A veces cierto olor llegaba a su alrededor y lo transportaba a cuando era pequeño. El olor de la madera mojada.

El problema era que Isaac nunca podía identificar de dónde venía. Quizás no estaba, porque nadie más lo percibía. O al menos a nadie le afectaba como a él. Quizás era el único que odiaba ese olor. Quizás era su cabeza jugándole una mala pasada, alguna más. Burlándose de sus leves recuerdos, usando la poca cordura que le quedaba para reiterarle que se estaba perdiendo totalmente en su propio mundo interno.

Porque entonces recordaba de manera bastante clara los gritos de su madre cuando su padre le pegaba.

Él no quería hacerlo, por eso había estado internado meses después de aquel primer golpe y tantos luego, en un hospital psiquiátrico. Sufría de una esquizofrenia paranoide y sin ser la más letal, logró muchísimas cosas antes de irse. Todas para mal.

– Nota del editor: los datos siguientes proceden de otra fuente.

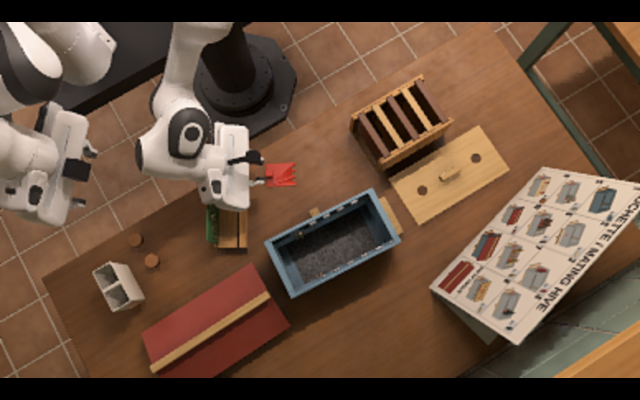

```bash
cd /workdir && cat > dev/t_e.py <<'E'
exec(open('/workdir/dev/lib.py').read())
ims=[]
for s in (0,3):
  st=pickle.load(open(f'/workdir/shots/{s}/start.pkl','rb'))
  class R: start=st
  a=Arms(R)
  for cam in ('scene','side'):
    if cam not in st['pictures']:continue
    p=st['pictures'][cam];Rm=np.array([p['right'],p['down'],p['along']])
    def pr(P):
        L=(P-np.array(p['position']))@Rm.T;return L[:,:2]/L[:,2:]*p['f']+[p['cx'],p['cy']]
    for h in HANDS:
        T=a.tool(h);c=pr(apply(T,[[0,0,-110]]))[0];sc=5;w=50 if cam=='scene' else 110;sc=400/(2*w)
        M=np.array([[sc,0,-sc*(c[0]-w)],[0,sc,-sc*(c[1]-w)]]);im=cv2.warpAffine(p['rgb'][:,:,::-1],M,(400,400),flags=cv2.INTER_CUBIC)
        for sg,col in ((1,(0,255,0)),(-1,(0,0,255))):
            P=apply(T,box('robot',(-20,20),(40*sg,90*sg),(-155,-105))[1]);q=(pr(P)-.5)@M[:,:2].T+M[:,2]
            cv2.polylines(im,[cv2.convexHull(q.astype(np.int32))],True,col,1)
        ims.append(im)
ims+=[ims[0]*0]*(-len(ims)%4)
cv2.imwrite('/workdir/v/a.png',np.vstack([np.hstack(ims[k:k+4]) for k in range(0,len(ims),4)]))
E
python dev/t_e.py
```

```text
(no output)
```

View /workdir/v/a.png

Logró romper el vínculo familiar al que aquel niño de apenas cinco años se había adaptado. Logró derrumbar física y moralmente a su madre, destruirla hasta dejar de ella un insignificante ser adicto al alcohol, capaz apenas de valerse por sí misma, totalmente incapaz de cuidar al pequeño niño:

Isaac.

Ligeramente recordaba la calidez de unos brazos ajenos, o la forma de las sonrisas, pero el olor de la madera mojada por el alcohol seguía fijo en su mente, imborrable.

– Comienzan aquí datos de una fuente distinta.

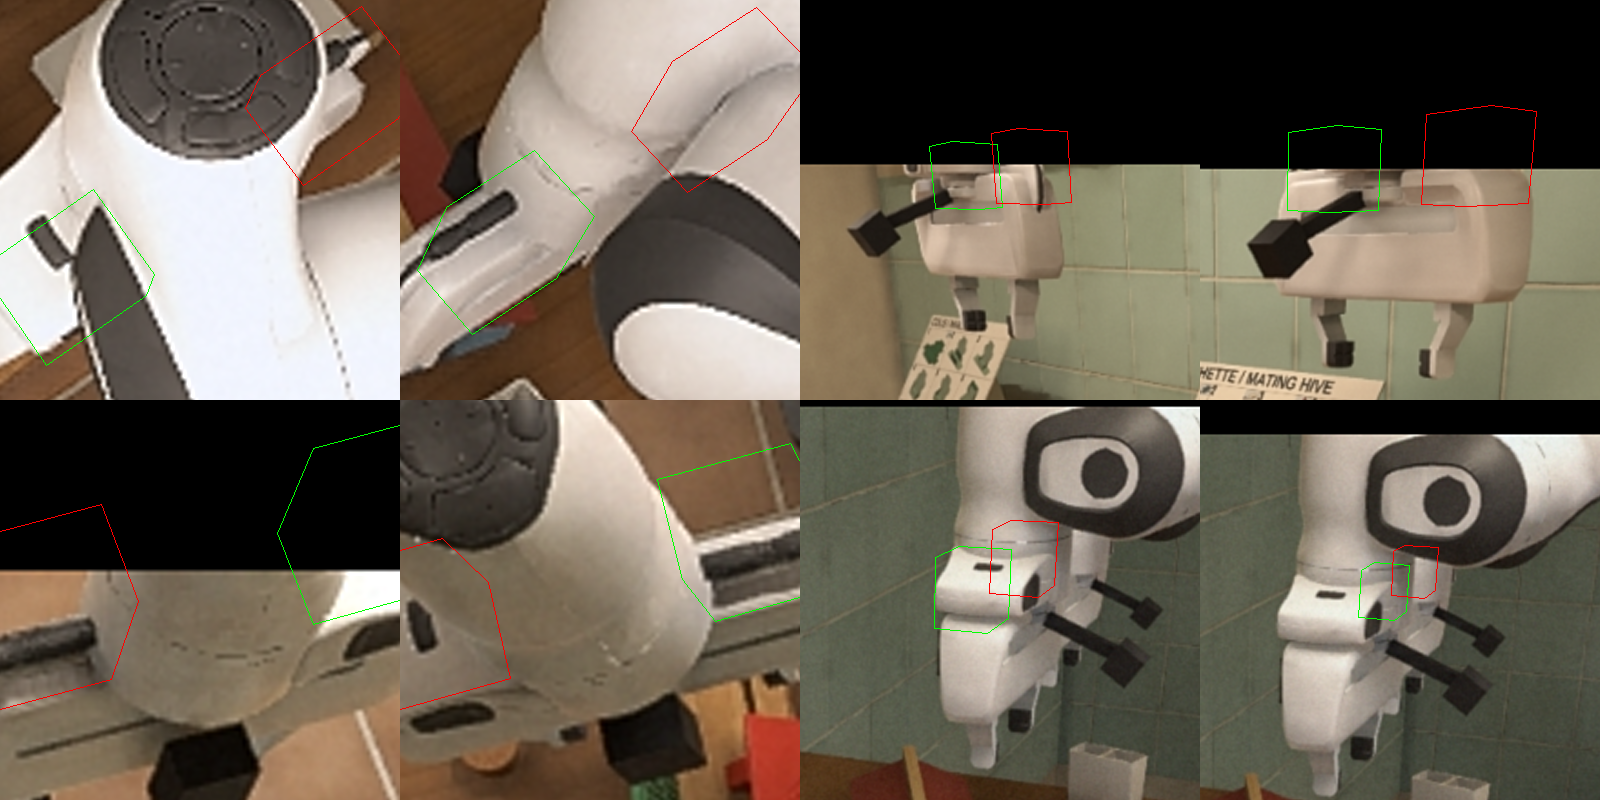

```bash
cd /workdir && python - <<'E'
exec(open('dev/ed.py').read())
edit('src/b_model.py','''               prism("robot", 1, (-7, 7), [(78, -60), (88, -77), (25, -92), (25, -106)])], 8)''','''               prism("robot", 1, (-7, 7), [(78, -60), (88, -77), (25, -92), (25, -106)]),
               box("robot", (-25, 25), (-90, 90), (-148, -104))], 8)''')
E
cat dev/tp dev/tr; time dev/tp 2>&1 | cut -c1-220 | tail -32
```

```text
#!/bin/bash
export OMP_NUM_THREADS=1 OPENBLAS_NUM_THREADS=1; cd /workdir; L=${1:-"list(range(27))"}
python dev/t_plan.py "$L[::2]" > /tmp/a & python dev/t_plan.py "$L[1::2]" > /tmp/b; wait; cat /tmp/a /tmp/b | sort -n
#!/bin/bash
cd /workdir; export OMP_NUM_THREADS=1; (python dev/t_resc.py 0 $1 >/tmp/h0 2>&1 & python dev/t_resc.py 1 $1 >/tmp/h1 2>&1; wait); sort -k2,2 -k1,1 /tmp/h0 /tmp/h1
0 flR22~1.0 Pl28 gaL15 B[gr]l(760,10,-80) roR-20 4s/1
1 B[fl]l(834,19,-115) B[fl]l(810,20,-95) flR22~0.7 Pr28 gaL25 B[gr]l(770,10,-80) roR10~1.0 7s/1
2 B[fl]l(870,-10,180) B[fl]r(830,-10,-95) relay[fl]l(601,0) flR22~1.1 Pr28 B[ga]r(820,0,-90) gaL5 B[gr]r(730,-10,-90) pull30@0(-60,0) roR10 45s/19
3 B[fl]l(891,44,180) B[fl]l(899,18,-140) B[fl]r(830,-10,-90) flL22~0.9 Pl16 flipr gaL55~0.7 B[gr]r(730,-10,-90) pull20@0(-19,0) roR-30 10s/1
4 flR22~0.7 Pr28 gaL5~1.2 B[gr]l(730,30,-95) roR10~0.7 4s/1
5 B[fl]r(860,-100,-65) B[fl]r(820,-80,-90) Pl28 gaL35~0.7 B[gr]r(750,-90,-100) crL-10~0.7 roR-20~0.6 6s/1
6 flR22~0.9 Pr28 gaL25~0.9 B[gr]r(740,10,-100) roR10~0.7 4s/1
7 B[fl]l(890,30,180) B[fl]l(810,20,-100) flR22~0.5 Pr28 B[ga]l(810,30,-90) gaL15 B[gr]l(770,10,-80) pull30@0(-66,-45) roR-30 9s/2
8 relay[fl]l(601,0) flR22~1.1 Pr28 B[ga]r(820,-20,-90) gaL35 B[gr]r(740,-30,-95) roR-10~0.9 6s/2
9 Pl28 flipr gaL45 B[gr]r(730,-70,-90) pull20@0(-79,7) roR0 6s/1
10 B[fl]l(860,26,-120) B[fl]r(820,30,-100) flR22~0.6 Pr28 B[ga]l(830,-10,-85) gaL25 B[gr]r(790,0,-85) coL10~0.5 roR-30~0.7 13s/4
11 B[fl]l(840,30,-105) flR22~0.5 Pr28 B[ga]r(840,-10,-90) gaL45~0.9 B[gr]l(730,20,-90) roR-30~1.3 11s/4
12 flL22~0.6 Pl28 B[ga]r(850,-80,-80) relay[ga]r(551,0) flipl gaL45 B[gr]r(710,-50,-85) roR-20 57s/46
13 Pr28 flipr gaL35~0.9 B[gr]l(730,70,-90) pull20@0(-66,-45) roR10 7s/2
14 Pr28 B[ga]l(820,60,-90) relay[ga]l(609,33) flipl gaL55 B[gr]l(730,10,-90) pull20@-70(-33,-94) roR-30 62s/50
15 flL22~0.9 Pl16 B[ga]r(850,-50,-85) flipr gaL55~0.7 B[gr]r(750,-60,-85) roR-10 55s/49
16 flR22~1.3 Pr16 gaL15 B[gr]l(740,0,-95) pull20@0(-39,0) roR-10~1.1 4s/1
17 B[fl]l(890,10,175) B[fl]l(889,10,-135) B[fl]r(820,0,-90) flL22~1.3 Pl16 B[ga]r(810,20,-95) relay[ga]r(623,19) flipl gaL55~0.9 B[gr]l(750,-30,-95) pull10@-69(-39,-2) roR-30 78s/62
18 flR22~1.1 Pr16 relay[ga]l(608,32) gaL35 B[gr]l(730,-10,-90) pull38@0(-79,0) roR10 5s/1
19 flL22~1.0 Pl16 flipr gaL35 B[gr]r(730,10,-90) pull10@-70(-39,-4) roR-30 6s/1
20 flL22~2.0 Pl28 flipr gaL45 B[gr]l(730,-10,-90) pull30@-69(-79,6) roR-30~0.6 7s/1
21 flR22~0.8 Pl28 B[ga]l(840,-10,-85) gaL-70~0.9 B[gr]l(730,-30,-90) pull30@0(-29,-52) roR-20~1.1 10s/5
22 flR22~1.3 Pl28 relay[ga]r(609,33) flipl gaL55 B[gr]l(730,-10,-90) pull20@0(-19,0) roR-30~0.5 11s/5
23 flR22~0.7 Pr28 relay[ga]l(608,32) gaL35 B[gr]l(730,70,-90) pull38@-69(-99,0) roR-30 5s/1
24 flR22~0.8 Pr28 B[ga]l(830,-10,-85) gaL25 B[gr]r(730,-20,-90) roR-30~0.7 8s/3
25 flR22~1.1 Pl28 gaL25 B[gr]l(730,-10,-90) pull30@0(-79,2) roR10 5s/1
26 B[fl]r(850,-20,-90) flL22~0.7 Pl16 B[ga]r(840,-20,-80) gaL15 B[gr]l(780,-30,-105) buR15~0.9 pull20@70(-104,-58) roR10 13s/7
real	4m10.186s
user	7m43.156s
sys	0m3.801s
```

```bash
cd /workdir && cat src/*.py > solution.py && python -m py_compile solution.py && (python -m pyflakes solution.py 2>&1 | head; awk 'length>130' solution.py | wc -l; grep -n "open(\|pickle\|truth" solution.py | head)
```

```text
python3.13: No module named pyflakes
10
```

Isaac había tenido una familia, hasta que cumplió cinco supo lo que era una mamá y un papá. Sus padres actuaban de manera moralmente incorrecta, nunca se le enseñó lo que era decir por favor o gracias, nunca se le mostró algo más allá de aquel oscuro río y el camino de tierra que se trazaba de su casa a la carretera, pero había experimentado al menos el sonido de una canción de cuna antes de dormir, tarareada entre risas por mamá cuando no recordaba bien la letra, y unas palmaditas en la cabeza de parte de papá cuando hacía algo bien. Lástima que a los cuatro años fuera muy pequeño como para grabarse aquellos recuerdos en la mente.

Tuvo un hogar. Solía vivir junto al río de la ciudad. Solía jugar en la orilla, pasaba horas intentando tocar a los peces, sobre todo cuando sus padres discutían y el sonido de los cristales de botellas retumbaba por todas partes, unido al de los gritos y los golpes. Aquella casa de madera débilmente resistía con los tres adentro en épocas de tormenta. Cuando llovía la humedad era insoportable, las tablas se caían todo el tiempo y la gripe era un huésped fijo en sus delgados y fríos cuerpos. Las astillas se le enterraban en sus pequeños pies descalzos, y dolía.

Pero no podía llorar. Al menos no cuando su padre estaba mal. Si lloraba durante un ataque su madre descargaba la furia de no poder más con él. Y entonces lo golpeaba, y los golpes de su madre dolían más que aquellos pequeños pedacitos de madera pinchando su piel.

Por eso resistía. Aprendió a resistir el dolor tanto que llegó un momento en que dejó de doler. En su cabeza por lo menos, el dolor se ausentaba. Había desarrollado una habilidad para poner la mente en blanco y se concentraba en algo que no fuera la sensación de su piel rompiéndose o el ardor cuando la sangre salía.

Se concentraba en los pececitos con los que jugaba, en sus lágrimas silenciosas mezclándose con el agua del río, o en las pequeñas ranitas a las que había clavado una rama en medio de la barriga, solo por probar.

Eso se robaba mucho su atención.

La manera en la que sus patitas se movían y sus ojos perdían el brillo. La manera en que dejaban de respirar por su culpa... lo fácil que era acabar con ellas. No le disgustaba. Aquello por lo menos aliviaba sus ganas de que todo en él dejara de doler.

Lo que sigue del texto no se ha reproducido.